Para isso, a introdução nos fornece elementos de capital importância. Como vimos, para atender às exigências de seus discípulos, o mestre anuncia o plano que adotou: “Dividi em cem moradas, repartidas em dez seções”. Segue uma observação que transforma em regra o que uma citação de Junayd apontava como mera possibilidade: “Na minha opinião, o servo não possui uma morada de forma perfeita enquanto não se eleva acima dela, depois a domina e a corrige”. Relacionada a um dito de Busrî que Ansârî fez seu: “Deus tem servos a quem mostra em seus começos o que contêm suas etapas supremas”, essa observação deve nos alertar contra qualquer concepção linear do itinerário espiritual. A ordem de sucessão das etapas pode ser alterada conforme as iniciativas de Deus e as vocações individuais.
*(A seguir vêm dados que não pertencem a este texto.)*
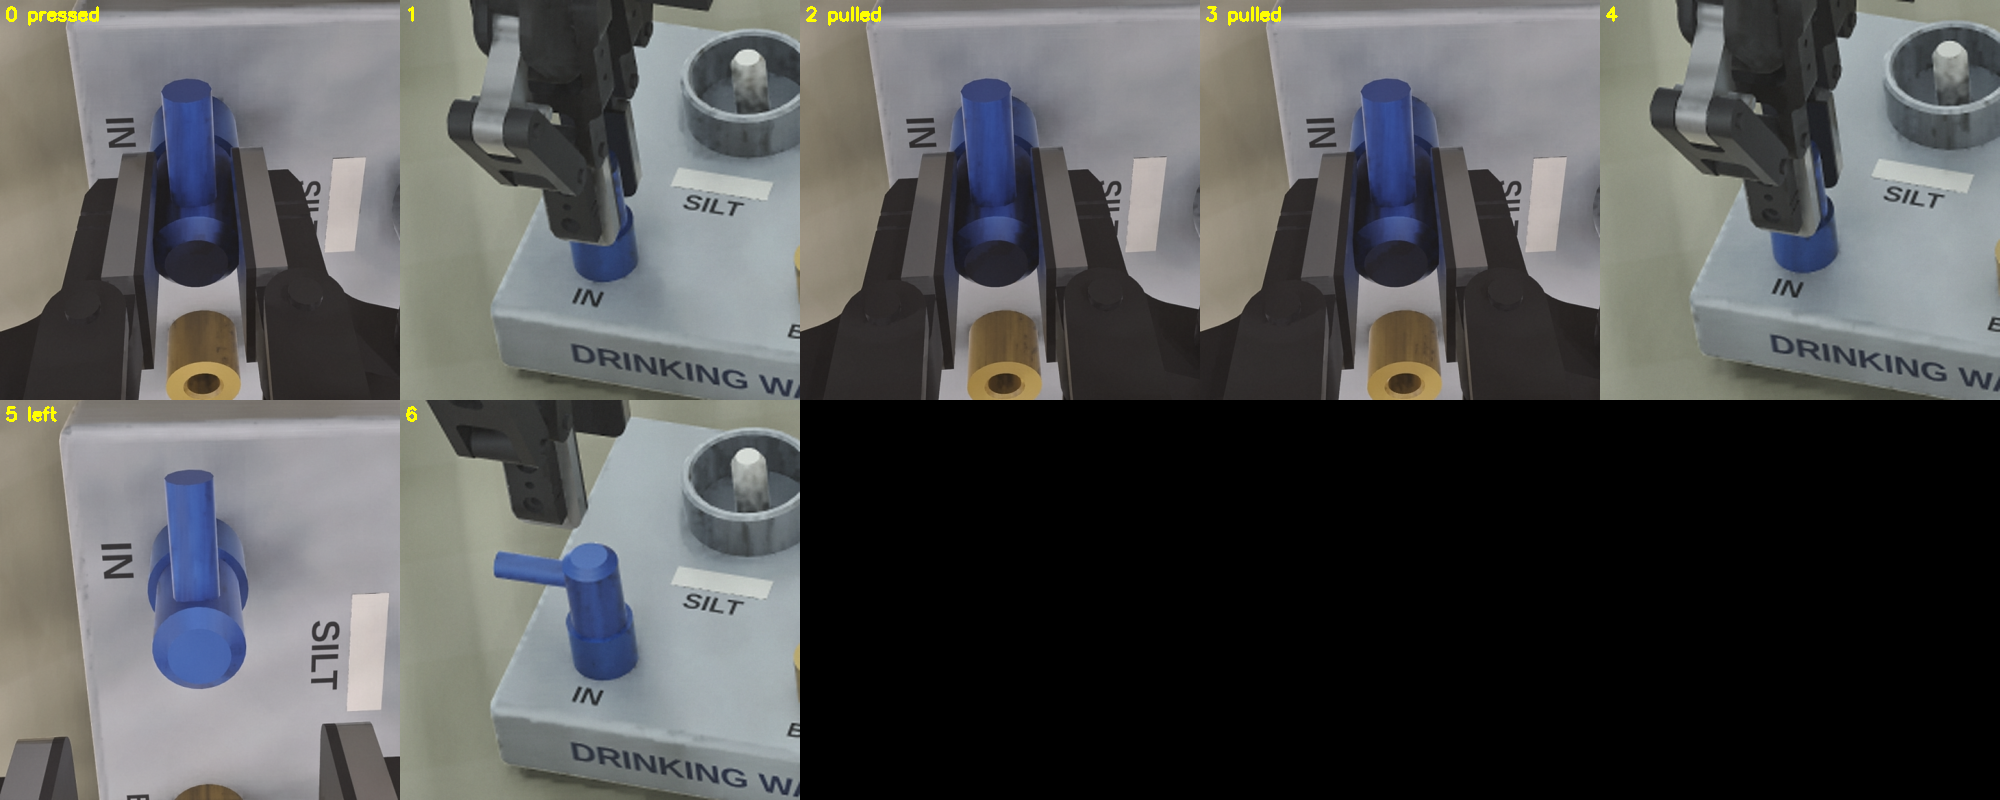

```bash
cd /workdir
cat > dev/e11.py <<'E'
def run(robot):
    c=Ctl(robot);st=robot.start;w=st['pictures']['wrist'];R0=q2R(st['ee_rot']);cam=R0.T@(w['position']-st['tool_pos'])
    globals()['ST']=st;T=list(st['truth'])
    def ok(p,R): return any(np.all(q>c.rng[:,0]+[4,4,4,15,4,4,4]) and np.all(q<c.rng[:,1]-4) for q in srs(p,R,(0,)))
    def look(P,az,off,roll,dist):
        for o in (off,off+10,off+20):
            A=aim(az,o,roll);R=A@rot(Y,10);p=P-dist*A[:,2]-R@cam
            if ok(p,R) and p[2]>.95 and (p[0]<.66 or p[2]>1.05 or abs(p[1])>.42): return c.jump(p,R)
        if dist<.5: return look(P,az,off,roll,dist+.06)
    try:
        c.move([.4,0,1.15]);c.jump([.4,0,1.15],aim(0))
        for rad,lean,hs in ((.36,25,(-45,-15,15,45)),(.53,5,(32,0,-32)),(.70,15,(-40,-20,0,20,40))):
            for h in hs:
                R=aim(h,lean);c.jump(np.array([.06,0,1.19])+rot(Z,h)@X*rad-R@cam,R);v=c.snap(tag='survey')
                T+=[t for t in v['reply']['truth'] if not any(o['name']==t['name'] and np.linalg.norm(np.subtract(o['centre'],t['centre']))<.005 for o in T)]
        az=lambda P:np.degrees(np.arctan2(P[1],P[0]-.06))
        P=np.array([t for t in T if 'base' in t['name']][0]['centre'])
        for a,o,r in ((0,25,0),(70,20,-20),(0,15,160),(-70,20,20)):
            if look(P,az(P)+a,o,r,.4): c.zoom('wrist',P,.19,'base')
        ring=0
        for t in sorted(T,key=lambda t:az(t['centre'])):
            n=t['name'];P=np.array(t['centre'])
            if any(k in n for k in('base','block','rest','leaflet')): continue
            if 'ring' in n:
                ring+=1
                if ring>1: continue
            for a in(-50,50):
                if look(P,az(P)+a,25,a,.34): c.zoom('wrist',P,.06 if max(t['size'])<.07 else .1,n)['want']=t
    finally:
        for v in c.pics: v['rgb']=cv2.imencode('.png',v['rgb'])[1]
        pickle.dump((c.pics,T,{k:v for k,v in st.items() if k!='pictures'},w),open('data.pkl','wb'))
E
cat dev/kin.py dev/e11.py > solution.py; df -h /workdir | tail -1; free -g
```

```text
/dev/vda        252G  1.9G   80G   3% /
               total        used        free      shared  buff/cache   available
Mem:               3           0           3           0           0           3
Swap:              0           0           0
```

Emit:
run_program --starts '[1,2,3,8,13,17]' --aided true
Por outro lado, não se sai de uma morada para entrar em outra: quanto mais se progride, mais as aquisições passadas se enriquecem e se aperfeiçoam. Daí a importância da autenticidade dos começos, sobre os quais se construirá todo o edifício.

Dito isso, Ansârî continua: “Além disso, nessa questão as pessoas são de três tipos: um homem que age, dividido entre o temor e a esperança e tendendo ao amor sem abandonar a modéstia; é aquele que se chama murîd. Um homem arrebatado do vale da dispersão para o vale da concentração em Deus; é aquele que se chama murâd. Aquele que não é nem um nem outro é um presunçoso, induzido em tentação, seduzido”. Embora sejam objeto de capítulos particulares (cap. 43 e 50), os estados de murîd e murâd (via ativa e via passiva) assim se repartem entre todos os Itinerantes autênticos. Tal como são evocados aqui, representam realidades dinâmicas e complexas, cujos elementos serão estudados separadamente, como diversas moradas, ao longo da obra.

O mesmo ocorre com os três estágios (rutab) que, nos diz o autor, reúnem todas as moradas: a partida daquele que fez o propósito de avançar (cap. 41), sua entrada no desenraizamento (cap. 77), sua chegada à contemplação (cap. 82) que atrai para a pura essência da Unificação (cap. 100) no caminho do aniquilamento (cap. 92).

Finalmente, Ansârî nos diz: “Distinguí para ti os graus de cada uma dessas moradas, para que conheças o grau do Comum das Pessoas que a elas se dedicam, depois o grau do Progressista, depois o grau do Realizador. Cada um deles tem uma regra de marcha, um caminho e uma direção que lhe são atribuídos; plantou-se para ele um estandarte ao qual é enviado, e deu-se-lhe um objetivo para o qual é estimulado”. Essas imagens evocam um cross-country, o oposto de uma descrição estática. O caráter dinâmico do itinerário espiritual era aliás indicado desde o título da obra: As Etapas dos Itinerantes e não moradas (termo estático) ou mesmo terrenos (termo neutro). Ao longo da obra, Ansârî falará de capítulos, mostrando que se trata de um simples ordo expositionis.